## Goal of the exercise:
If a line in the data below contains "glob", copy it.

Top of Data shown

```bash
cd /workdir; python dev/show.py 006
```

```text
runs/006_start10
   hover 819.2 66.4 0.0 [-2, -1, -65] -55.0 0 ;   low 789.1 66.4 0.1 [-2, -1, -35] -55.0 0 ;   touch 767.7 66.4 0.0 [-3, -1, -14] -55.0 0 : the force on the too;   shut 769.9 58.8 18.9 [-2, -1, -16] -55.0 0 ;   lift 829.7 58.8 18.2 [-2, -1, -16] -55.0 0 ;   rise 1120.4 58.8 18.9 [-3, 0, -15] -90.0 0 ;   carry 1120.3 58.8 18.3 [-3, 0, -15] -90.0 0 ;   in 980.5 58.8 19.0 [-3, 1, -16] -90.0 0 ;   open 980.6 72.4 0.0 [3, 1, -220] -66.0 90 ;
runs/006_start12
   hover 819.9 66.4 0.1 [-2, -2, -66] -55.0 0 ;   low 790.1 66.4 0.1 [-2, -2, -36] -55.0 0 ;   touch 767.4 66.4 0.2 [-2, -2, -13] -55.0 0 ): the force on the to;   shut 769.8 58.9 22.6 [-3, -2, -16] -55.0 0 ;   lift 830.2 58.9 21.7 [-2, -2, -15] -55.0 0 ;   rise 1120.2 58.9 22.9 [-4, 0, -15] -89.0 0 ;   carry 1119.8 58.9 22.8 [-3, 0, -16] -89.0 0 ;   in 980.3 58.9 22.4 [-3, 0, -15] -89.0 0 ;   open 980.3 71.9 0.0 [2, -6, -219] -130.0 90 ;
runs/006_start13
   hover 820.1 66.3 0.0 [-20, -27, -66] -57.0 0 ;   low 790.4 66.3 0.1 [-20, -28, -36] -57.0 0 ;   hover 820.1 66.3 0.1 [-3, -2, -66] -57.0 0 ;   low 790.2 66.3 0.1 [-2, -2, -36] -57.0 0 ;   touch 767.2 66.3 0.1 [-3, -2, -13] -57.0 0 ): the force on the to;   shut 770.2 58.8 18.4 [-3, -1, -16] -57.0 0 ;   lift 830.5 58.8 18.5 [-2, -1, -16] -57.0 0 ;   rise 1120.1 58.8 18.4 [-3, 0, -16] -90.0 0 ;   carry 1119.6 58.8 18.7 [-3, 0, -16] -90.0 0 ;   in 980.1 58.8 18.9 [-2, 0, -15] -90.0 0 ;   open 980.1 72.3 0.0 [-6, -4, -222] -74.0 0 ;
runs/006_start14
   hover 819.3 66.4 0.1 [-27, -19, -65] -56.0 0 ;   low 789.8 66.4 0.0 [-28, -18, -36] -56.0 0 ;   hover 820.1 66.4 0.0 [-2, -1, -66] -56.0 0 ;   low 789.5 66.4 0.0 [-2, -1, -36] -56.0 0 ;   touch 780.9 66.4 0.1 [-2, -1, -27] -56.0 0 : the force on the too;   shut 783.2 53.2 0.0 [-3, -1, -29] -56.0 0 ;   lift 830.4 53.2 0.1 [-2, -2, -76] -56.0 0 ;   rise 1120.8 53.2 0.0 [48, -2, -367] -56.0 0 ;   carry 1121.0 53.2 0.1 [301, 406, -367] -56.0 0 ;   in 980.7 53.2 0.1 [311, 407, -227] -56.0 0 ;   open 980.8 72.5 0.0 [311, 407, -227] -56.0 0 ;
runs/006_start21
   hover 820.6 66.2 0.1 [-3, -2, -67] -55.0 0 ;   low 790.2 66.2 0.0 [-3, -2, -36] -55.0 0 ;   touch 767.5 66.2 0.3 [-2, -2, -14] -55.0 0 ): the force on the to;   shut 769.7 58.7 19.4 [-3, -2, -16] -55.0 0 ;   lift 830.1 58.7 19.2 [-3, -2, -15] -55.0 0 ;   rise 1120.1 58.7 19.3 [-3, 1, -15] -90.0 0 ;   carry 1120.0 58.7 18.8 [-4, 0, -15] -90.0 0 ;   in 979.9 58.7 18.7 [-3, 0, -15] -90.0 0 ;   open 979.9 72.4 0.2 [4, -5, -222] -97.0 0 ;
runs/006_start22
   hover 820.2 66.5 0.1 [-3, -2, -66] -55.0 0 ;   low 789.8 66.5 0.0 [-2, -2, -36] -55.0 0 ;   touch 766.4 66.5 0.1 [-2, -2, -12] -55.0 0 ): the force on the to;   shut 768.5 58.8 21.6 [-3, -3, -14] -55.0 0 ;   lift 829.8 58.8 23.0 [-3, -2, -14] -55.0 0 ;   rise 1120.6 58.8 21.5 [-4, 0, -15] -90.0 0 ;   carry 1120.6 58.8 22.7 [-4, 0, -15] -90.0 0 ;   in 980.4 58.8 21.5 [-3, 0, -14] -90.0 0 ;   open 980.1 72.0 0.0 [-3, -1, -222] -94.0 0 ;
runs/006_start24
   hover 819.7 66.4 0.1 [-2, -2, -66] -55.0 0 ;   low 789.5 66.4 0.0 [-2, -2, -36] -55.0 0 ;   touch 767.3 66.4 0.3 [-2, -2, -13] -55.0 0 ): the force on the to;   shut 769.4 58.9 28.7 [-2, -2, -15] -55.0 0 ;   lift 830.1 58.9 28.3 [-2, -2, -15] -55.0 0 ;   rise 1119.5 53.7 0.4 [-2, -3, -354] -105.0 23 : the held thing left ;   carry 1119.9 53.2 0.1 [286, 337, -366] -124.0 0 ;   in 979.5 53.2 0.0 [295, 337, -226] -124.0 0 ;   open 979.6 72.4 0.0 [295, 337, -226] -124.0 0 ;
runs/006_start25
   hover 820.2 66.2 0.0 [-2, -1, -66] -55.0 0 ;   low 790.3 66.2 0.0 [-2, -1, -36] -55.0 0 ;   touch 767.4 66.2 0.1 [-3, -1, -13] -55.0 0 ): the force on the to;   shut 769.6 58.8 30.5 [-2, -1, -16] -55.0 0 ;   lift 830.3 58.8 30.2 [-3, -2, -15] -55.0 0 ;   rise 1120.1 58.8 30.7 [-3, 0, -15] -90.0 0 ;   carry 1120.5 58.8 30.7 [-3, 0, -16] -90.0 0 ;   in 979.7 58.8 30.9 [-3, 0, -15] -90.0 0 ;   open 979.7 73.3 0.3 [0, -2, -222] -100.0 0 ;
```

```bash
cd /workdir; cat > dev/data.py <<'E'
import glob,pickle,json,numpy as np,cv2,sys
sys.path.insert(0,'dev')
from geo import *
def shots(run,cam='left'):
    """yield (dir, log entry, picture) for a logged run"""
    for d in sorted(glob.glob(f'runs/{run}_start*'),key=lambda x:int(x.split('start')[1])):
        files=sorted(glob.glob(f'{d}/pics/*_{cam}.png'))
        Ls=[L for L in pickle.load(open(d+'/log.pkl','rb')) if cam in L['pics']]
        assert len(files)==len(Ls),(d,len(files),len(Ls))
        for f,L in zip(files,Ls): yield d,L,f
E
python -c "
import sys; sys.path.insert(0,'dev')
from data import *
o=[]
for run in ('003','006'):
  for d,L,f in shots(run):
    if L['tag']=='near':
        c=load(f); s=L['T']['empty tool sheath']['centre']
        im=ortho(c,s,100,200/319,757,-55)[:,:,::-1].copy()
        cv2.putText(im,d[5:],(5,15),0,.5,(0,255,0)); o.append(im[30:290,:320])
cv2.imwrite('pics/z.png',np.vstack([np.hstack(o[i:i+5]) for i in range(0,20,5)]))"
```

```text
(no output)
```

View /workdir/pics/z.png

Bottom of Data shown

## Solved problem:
import glob,pickle,json,numpy as np,cv2,sys
    for d in sorted(glob.glob(f'runs/{run}_start*'),key=lambda x:int(x.split('start')[1])):
        files=sorted(glob.glob(f'{d}/pics/*_{cam}.png'))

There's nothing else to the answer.